9.4 The federal, state and local income or other tax returns filed by Employee will be prepared and filed on a consistent basis with the determination of the Accounting Firm with respect to the Excise Tax payable by Employee. To the extent the Excise Tax has not been previously withheld from amounts paid to the Employee, Employee will make proper payment of the amount of any Excise Tax, and at the request of the Company, provide to the Company true and correct copies (with any amendments) of his federal income tax return as filed with the Internal Revenue Service and corresponding state and local tax returns, if relevant, as filed with the applicable taxing authority, and such other documents reasonably requested by the Company, evidencing such payment. If prior to the filing of Employee's federal income tax return, or corresponding state or local tax return, if relevant, the Accounting Firm determines that the amount of the Gross-Up Payment should be reduced, Employee will within five business days pay to the Company the amount of such reduction.
9.5 The fees and expenses of the Accounting Firm for its services in connection with the determinations and calculations contemplated by Sections 9.2 and 9.4 hereof will be borne by the Company. If such fees and expenses are initially advanced by Employee, the Company will reimburse Employee the full amount of such fees and expenses within five business days after receipt from Employee of a statement therefore and reasonable evidence of his payment thereof.

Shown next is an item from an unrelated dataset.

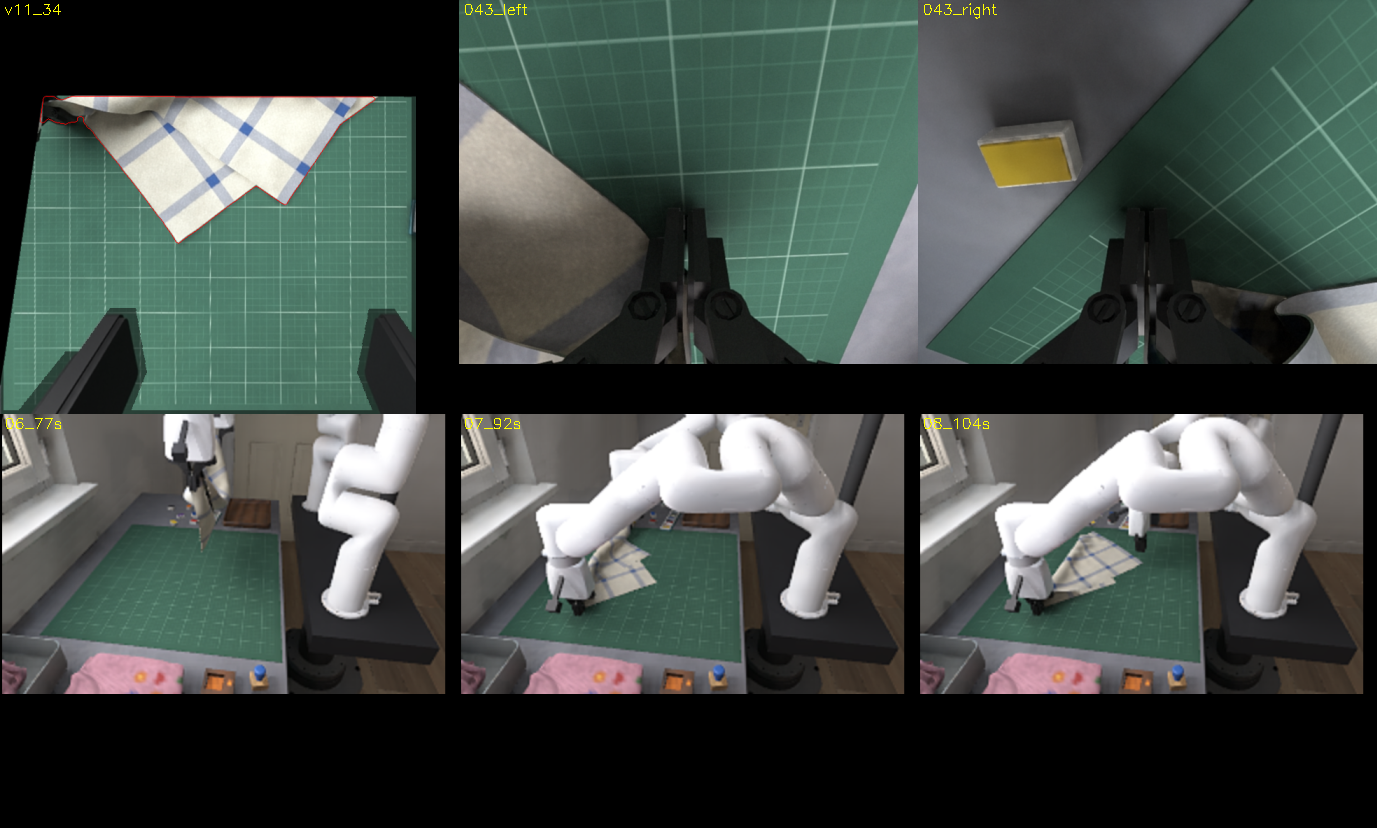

9.6 Employee will notify the Company in writing of any claim by the Internal Revenue Service that, if successful, would require the payment by the Company of a Gross-Up Payment. Such notification will be given as promptly as practicable but no later than ten (10) business days after Employee actually receives notice of such claim and Employee will further apprise the Company of the nature of such claim and the date on which such claim is requested to be paid (in each case, to the extent known by Employee). Employee will not pay such claim prior to the earlier of (x) the expiration of the 30-calendar-day period following the date on which he gives such notice to the Company and (y) the date that any payment of amount with respect to such claim is due. If the Company notifies Employee in writing prior to the expiration of such period that it desires to contest such claim, Employee will:
9.6.1 provide the Company with any written records or documents in his possession relating to such claim reasonably requested by the Company;
9.6.2 take such action in connection with contesting such claim as the Company will reasonably request in writing from time to time, including without limitation accepting legal representation with respect to such claim by an attorney competent in respect of the subject matter and reasonably selected by the Company;
9.6.3 cooperate with the Company in good faith in order effectively to contest such claim; and
9.6.4 permit the Company to participate in any proceedings relating to such claim; provided, however, that the Company will bear and pay directly all costs and expenses (including interest and penalties) incurred in connection with such contest and will indemnify and hold harmless Employee, on an after-tax basis, for and against any Excise Tax or income tax, including interest and penalties with respect thereto, imposed as a result of such representation and payment of costs and expenses. Without limiting the foregoing provisions of this Section 9.6, the Company will control all proceedings taken in connection with the contest of any claim contemplated by this Section 9.6 and, at its sole option, may pursue or forego any and all administrative appeals, proceedings, hearings and conferences with the taxing authority in respect of such claim (provided that Employee may participate therein at his own cost and expense) and may, at its option, either direct Employee to pay the tax claimed and sue for a refund or contest the claim in any permissible manner, and Employee agrees to prosecute such contest to a determination before any administrative tribunal, in a court of initial jurisdiction and in one or more appellate courts, as the Company will determine; provided, however, that if the Company directs Employee to pay the tax claimed and sue for a refund, the Company will advance the amount of such payment to Employee on an interest-free basis and will indemnify and hold Employee harmless, on an after-tax basis, from any Excise Tax or income tax, including interest or penalties with respect thereto, imposed with respect to such advance; and provided further, however, that any extension of the statute of limitations relating to payment of taxes for the taxable year of Employee with respect to which the contested amount is claimed to be due is limited solely to such contested amount. Furthermore, the Company's control of any such contested claim will be limited to issues with respect to which a Gross-Up Payment would be payable hereunder and Employee will be entitled to settle or contest, as the case may be, any other issue raised by the Internal Revenue Service or any other taxing authority.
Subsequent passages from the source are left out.